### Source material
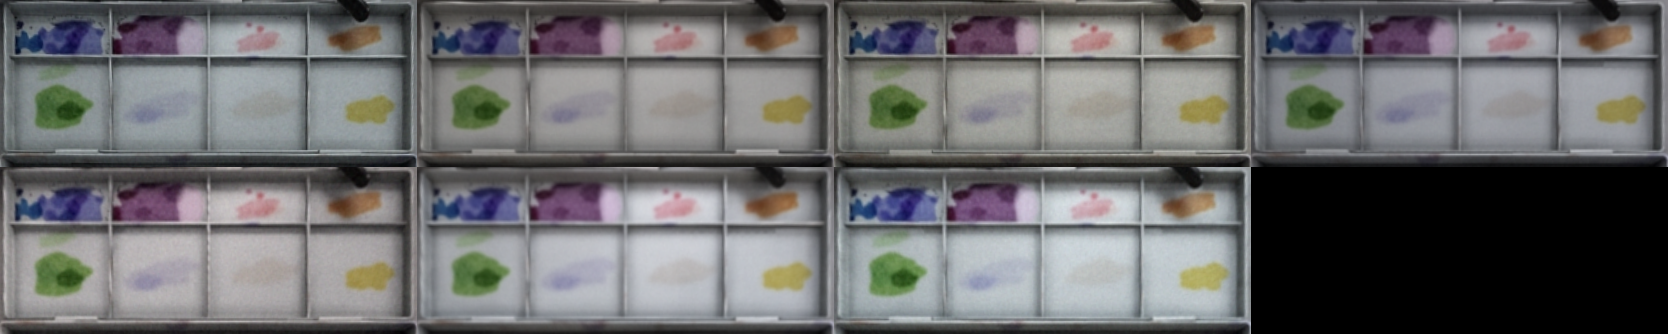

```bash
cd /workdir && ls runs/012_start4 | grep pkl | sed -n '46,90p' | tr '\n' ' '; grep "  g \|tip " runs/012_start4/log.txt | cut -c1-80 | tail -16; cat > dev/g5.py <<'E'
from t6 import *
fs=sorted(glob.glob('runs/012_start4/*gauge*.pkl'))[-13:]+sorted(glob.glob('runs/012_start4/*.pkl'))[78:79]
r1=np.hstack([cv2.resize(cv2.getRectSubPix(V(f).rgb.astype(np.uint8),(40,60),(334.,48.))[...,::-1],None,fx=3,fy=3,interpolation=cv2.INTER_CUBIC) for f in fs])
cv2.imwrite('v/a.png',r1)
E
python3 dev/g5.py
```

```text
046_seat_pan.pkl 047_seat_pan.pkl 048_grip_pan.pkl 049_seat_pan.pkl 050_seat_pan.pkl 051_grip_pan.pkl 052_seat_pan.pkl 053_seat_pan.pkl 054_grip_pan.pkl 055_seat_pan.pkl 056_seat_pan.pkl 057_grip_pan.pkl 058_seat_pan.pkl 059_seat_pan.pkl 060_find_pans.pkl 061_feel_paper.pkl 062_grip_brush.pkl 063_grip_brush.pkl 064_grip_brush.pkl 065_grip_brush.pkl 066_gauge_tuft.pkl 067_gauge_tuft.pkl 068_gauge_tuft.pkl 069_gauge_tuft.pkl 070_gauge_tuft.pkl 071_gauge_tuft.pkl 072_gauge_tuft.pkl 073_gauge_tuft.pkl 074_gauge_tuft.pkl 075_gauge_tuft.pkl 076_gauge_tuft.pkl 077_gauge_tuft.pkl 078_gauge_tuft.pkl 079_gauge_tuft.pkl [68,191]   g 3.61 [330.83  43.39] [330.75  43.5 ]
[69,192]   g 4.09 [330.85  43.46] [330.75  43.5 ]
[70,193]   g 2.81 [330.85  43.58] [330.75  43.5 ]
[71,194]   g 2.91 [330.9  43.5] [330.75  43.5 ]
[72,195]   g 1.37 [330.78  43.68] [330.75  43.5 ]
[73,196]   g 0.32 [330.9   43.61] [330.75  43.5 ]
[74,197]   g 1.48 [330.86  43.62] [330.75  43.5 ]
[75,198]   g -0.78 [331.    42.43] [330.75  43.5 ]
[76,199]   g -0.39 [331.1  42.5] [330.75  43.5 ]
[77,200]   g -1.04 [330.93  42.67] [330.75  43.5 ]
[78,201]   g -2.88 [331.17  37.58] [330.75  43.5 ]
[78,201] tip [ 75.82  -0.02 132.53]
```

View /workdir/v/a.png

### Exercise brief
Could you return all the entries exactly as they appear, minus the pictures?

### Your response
```bash
cd /workdir && ls runs/012_start4 | grep pkl | sed -n '46,90p' | tr '\n' ' '; grep "  g \|tip " runs/012_start4/log.txt | cut -c1-80 | tail -16; cat > dev/g5.py <<'E'
from t6 import *
fs=sorted(glob.glob('runs/012_start4/*gauge*.pkl'))[-13:]+sorted(glob.glob('runs/012_start4/*.pkl'))[78:79]
r1=np.hstack([cv2.resize(cv2.getRectSubPix(V(f).rgb.astype(np.uint8),(40,60),(334.,48.))[...,::-1],None,fx=3,fy=3,interpolation=cv2.INTER_CUBIC) for f in fs])
cv2.imwrite('v/a.png',r1)
E
python3 dev/g5.py
```

```text
046_seat_pan.pkl 047_seat_pan.pkl 048_grip_pan.pkl 049_seat_pan.pkl 050_seat_pan.pkl 051_grip_pan.pkl 052_seat_pan.pkl 053_seat_pan.pkl 054_grip_pan.pkl 055_seat_pan.pkl 056_seat_pan.pkl 057_grip_pan.pkl 058_seat_pan.pkl 059_seat_pan.pkl 060_find_pans.pkl 061_feel_paper.pkl 062_grip_brush.pkl 063_grip_brush.pkl 064_grip_brush.pkl 065_grip_brush.pkl 066_gauge_tuft.pkl 067_gauge_tuft.pkl 068_gauge_tuft.pkl 069_gauge_tuft.pkl 070_gauge_tuft.pkl 071_gauge_tuft.pkl 072_gauge_tuft.pkl 073_gauge_tuft.pkl 074_gauge_tuft.pkl 075_gauge_tuft.pkl 076_gauge_tuft.pkl 077_gauge_tuft.pkl 078_gauge_tuft.pkl 079_gauge_tuft.pkl [68,191]   g 3.61 [330.83  43.39] [330.75  43.5 ]
[69,192]   g 4.09 [330.85  43.46] [330.75  43.5 ]
[70,193]   g 2.81 [330.85  43.58] [330.75  43.5 ]
[71,194]   g 2.91 [330.9  43.5] [330.75  43.5 ]
[72,195]   g 1.37 [330.78  43.68] [330.75  43.5 ]
[73,196]   g 0.32 [330.9   43.61] [330.75  43.5 ]
[74,197]   g 1.48 [330.86  43.62] [330.75  43.5 ]
[75,198]   g -0.78 [331.    42.43] [330.75  43.5 ]
[76,199]   g -0.39 [331.1  42.5] [330.75  43.5 ]
[77,200]   g -1.04 [330.93  42.67] [330.75  43.5 ]
[78,201]   g -2.88 [331.17  37.58] [330.75  43.5 ]
[78,201] tip [ 75.82  -0.02 132.53]
```

View /workdir/v/a.png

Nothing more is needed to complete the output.